The total expense is recognized over the vesting period, which is the period over which all
of the specified vesting conditions are to be satisfied. At the end of each reporting period,
the Company revises its estimates of the number of options that are expected to vest
based on the non-market vesting conditions. It recognizes the impact of the revision to
original estimates, if any, in the consolidated statement of income, with a corresponding
adjustment to equity.
Recognition of revenues
Revenue is recognized in accordance with IAS 18 – Revenue.
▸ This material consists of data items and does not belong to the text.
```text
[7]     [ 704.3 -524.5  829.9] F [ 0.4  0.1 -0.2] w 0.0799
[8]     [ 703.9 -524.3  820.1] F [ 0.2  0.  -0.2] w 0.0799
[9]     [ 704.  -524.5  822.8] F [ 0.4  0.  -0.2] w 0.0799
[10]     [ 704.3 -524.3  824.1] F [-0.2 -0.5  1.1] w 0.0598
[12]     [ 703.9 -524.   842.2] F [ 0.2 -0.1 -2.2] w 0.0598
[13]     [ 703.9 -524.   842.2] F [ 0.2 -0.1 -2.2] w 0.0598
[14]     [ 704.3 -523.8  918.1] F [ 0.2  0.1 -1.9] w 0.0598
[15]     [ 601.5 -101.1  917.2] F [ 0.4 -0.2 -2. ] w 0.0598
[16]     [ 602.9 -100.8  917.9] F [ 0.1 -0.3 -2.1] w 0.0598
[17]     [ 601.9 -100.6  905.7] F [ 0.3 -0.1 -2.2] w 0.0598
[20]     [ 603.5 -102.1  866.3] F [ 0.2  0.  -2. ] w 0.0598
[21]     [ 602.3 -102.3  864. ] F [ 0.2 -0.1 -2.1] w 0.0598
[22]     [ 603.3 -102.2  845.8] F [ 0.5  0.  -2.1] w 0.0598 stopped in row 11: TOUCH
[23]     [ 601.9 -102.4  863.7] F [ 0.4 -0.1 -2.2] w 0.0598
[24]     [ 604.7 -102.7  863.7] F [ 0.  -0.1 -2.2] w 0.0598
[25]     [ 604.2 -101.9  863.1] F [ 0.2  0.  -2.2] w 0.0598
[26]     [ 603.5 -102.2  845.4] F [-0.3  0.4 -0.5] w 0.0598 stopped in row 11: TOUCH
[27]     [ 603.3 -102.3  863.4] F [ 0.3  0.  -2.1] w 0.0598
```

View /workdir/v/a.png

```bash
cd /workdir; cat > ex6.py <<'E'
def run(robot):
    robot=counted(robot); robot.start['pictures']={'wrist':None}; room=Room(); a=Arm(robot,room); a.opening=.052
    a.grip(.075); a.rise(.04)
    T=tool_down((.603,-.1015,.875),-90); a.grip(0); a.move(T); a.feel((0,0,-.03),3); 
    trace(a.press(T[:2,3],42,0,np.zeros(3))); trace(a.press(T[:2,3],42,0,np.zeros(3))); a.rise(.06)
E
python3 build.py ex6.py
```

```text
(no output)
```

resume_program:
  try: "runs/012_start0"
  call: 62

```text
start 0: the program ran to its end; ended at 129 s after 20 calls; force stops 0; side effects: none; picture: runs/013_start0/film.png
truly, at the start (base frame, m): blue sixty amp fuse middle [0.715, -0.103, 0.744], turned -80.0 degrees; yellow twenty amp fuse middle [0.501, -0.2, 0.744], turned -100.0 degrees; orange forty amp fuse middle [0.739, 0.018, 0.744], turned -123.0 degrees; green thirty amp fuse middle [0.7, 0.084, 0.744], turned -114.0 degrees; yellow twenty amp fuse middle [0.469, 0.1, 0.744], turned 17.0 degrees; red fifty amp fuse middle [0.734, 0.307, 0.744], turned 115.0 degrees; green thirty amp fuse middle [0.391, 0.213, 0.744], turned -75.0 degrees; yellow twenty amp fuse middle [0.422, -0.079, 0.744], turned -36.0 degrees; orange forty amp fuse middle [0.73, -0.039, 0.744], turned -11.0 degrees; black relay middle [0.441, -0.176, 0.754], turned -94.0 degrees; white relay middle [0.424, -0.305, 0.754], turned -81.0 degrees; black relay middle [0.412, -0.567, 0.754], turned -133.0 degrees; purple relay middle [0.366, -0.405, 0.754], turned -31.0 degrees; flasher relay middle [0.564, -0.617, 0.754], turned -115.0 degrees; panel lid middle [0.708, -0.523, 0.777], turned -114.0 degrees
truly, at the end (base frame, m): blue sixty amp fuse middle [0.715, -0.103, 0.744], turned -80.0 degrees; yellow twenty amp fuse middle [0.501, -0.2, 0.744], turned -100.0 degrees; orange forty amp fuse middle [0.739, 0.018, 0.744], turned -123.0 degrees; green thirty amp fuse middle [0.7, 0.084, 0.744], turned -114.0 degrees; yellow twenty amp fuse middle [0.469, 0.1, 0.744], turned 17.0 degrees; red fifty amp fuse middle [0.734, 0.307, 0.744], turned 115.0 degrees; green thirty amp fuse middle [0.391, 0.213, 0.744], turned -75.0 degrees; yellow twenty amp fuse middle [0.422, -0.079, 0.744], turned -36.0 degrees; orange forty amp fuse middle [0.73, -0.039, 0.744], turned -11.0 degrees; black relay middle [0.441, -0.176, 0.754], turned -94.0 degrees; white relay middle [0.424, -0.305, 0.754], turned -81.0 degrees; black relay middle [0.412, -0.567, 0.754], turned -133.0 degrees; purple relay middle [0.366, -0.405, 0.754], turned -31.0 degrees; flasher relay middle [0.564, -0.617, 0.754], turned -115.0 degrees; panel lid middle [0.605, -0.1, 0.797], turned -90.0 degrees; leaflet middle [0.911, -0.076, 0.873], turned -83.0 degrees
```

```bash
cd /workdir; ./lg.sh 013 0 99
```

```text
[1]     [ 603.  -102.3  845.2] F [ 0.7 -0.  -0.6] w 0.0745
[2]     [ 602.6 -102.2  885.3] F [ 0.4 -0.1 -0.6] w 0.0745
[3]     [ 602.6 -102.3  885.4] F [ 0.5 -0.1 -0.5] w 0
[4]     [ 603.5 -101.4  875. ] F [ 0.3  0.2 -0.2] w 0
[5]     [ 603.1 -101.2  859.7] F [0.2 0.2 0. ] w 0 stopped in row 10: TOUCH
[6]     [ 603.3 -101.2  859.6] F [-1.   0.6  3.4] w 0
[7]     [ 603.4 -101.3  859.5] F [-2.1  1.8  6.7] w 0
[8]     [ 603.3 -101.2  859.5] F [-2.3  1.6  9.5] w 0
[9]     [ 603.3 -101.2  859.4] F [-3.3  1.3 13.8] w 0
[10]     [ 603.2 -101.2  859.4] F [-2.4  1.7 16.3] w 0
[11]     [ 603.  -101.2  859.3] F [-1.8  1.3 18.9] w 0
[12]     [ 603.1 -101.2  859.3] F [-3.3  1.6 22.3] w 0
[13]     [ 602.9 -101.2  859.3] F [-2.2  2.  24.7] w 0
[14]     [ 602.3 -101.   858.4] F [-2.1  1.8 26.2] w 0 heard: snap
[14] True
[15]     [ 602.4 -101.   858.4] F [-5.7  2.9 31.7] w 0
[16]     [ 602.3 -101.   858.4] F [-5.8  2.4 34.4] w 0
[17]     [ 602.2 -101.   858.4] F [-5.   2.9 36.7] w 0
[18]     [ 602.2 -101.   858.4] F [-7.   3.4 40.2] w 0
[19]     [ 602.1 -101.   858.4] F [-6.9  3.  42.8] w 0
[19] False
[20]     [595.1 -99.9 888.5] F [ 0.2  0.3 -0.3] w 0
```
Revenue includes sales of
merchandise (both wholesale and retail), insurance and administrative fees associated with
the Group’s managed vision care business, eye exams and related professional services,
and sales of merchandise to franchisees along with other revenues from franchisees such
as royalties based on sales and initial franchise fee revenues.
Wholesale Division revenues are recognized from sales of products at the time of shipment,
as title and the risks and rewards of ownership of the goods are assumed by the customer
at such time. The products are not subject to formal customer acceptance provisions.
In some countries, the customer has the right to return products for a limited period of
time after the sale. However, such right of return does not impact the timing of revenue
recognition. Accordingly, the Group records an accrual for the estimated amounts to
be returned. This estimate is based on the Group’s right of return policies and practices
along with historical data and sales trends. There are no other post-shipment obligations.